Many people in this place will know that my husband is a paramedic. Ambos do not talk about what they do; it is one of those coping mechanisms. It is quite interesting nowadays that when he comes home from work and the kids say, ‘What did you do today, Daddy?’ generally the answer is that some guy’s heart did not work or something like that. Occasionally, if he is fairly quiet, it will be, ‘We were at a work site and there was a terrible accident.’ The terrible accidents he has seen over the years are fairly frightening. On one occasion he did recount that someone was electrocuted on a work site. He said the smell would never leave him. Again, you do not expect that to be part and parcel of going to work.

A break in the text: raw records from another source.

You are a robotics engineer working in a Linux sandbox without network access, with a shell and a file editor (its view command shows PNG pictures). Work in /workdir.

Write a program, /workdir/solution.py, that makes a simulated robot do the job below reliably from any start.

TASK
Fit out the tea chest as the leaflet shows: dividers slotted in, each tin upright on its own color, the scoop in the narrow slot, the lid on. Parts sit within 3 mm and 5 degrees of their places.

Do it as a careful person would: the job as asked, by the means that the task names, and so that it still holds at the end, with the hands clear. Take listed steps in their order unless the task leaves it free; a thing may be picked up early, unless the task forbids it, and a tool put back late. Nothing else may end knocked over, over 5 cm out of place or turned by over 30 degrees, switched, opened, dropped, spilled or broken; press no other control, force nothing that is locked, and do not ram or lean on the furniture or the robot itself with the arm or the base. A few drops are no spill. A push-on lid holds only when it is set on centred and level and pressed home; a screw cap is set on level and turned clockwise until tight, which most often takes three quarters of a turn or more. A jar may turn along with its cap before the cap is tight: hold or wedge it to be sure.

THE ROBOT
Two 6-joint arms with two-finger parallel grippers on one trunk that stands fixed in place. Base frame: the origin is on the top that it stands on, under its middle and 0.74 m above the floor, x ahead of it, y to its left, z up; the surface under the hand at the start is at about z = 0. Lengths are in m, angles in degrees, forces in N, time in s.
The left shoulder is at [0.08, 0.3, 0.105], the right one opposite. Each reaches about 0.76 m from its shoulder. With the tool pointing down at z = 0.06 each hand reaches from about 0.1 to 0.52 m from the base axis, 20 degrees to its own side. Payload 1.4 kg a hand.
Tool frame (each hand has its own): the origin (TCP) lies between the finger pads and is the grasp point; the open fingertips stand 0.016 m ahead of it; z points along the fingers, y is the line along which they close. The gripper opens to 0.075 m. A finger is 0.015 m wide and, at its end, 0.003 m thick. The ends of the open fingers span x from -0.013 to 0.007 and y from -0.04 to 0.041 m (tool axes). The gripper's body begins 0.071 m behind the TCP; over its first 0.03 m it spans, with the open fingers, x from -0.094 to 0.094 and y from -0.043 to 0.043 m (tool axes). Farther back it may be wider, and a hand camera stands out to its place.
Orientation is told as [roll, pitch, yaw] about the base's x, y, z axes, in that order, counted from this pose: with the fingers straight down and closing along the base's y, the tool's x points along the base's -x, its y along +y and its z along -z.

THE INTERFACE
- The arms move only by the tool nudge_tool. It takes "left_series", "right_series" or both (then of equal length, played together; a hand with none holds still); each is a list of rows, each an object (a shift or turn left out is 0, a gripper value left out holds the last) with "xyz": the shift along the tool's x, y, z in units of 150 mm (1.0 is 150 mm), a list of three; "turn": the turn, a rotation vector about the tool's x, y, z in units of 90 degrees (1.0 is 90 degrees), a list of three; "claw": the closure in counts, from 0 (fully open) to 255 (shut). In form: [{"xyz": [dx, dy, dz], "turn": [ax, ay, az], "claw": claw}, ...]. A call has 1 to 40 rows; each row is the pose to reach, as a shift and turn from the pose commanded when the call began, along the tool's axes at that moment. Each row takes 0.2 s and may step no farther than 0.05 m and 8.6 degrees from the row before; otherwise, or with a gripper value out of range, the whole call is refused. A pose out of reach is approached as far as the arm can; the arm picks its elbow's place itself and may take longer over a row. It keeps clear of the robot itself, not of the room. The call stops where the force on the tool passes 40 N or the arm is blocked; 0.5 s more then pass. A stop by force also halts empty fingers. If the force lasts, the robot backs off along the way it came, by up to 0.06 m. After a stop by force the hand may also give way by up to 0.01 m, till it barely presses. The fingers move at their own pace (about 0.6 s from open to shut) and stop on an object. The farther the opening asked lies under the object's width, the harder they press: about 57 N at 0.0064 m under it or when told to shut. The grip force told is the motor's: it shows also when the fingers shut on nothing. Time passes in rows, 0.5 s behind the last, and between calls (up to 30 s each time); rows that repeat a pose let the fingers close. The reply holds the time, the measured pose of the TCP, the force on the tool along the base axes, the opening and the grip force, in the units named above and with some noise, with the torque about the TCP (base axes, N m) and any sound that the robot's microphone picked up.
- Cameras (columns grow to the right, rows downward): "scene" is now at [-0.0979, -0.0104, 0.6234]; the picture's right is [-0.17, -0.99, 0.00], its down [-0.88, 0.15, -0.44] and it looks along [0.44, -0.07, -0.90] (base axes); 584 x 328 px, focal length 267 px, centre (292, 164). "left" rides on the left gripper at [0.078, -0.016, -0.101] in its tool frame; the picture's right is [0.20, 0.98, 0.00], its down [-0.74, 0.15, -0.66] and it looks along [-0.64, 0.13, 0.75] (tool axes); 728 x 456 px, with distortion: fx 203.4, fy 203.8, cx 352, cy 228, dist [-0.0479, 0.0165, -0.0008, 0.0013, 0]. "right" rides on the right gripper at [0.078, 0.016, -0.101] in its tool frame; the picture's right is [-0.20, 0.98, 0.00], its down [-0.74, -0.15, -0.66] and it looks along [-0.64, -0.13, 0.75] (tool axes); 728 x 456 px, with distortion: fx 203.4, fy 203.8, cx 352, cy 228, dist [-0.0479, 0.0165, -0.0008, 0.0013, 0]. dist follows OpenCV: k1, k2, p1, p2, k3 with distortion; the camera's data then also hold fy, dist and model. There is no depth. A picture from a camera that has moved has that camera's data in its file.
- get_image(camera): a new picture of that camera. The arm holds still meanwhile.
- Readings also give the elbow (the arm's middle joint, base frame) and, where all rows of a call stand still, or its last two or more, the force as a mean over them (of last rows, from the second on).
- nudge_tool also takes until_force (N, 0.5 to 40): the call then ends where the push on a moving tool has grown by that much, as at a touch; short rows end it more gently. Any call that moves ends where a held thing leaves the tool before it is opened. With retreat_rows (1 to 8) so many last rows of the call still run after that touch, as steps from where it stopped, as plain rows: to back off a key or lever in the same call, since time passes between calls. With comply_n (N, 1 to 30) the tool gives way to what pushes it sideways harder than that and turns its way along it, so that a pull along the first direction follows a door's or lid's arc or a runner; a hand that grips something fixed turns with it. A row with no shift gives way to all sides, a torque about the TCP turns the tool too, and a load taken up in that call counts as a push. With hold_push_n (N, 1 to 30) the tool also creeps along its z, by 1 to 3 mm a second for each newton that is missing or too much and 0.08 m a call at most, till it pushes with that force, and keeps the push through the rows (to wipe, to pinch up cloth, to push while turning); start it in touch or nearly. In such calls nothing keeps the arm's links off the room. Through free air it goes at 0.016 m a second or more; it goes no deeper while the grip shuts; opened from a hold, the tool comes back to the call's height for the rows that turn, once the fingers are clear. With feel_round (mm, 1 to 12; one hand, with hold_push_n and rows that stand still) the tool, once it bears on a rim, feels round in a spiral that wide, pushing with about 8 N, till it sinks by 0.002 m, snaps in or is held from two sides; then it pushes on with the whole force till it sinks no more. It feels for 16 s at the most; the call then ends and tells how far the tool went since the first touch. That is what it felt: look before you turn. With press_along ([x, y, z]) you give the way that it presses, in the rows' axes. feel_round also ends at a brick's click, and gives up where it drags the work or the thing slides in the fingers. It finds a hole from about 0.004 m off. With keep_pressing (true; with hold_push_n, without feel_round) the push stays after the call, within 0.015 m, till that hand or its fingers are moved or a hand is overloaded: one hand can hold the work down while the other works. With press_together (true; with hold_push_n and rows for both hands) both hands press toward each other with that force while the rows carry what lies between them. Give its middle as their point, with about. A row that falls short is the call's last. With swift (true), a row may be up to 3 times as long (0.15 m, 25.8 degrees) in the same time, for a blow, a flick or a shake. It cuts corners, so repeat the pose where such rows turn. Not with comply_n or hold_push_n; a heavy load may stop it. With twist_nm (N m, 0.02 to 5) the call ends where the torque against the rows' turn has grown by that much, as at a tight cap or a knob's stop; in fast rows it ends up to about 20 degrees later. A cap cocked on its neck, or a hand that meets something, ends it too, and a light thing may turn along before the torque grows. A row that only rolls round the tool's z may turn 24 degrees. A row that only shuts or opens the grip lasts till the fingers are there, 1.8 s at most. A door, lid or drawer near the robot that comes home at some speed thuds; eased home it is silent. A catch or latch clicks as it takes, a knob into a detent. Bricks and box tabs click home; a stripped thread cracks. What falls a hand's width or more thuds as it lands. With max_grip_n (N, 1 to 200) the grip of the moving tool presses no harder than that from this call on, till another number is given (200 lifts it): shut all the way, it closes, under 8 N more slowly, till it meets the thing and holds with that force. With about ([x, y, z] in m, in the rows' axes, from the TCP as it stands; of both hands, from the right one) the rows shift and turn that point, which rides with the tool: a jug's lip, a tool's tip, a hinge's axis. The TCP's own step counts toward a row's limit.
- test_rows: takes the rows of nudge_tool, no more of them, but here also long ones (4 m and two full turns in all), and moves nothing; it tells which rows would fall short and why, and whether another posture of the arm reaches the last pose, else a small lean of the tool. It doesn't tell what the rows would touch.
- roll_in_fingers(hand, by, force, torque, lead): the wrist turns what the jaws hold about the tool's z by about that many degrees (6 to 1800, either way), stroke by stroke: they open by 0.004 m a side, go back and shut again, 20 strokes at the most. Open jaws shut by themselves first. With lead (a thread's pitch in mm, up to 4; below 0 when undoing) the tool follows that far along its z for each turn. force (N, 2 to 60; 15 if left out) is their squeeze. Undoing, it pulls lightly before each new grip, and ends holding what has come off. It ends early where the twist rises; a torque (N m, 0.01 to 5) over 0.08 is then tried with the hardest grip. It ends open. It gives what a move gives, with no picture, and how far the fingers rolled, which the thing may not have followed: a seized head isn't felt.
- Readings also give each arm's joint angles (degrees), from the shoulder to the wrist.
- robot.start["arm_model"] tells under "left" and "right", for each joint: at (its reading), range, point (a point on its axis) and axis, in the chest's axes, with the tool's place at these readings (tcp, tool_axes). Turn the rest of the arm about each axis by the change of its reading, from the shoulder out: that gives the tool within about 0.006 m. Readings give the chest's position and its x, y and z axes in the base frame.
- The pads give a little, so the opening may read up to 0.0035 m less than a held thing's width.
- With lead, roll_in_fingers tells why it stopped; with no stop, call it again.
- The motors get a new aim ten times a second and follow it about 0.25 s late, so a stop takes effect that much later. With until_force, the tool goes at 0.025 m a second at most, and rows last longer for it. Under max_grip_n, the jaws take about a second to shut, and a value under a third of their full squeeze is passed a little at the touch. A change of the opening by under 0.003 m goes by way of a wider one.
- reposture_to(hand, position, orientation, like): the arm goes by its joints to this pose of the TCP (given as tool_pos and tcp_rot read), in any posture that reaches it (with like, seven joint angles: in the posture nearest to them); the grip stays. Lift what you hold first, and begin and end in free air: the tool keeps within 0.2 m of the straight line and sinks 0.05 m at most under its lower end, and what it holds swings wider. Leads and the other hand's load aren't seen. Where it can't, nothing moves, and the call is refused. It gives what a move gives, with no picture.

That is why we need good legislation. We need consistent legislation. We need it so that people understand it and can enforce it. On the whole, employers want to do the right thing. Unions want to do the right thing. They want to come together with a set of standards that they understand. Under Safe Work Australia we will have this bipartisan grouping, with representatives from the employer groups, the trade unions, the states and the Commonwealth coming together to ensure that we have consistency across the board. The previous government let this area fall. We are now picking it up and running with it.

The interesting thing about workplace fatalities is that they are concentrated within an age group—most commonly 35 to 44 years of age. Generally these are people with young families, so the cost and the impact are not just on the individual but on their family. It is also very interesting, if you go through the Notified fatalities statistical report, to see the types of accidents that occur. They are predominantly vehicle accidents, such as pedestrians struck by vehicles at work sites or workers struck by other moving objects, particularly in manufacturing and obviously within the agriculture area, with the rolling of farm equipment such as tractors. Another cause is workers being struck by falling objects. In my time at VicRoads another contractor was killed when, unfortunately, he was not given safety equipment at a site. He went up on a roof and a big gust of wind came along and he went with the roof. He did not get to go home. Other causes of death at work sites are falls from heights and electrocution.

We need to ensure, via this legislation, that there is a constructive process where everybody’s voice can be heard. We need to produce a set of legislation that will govern how OH&S and workers compensation are harmonised across the sector. I commend the bills to the House.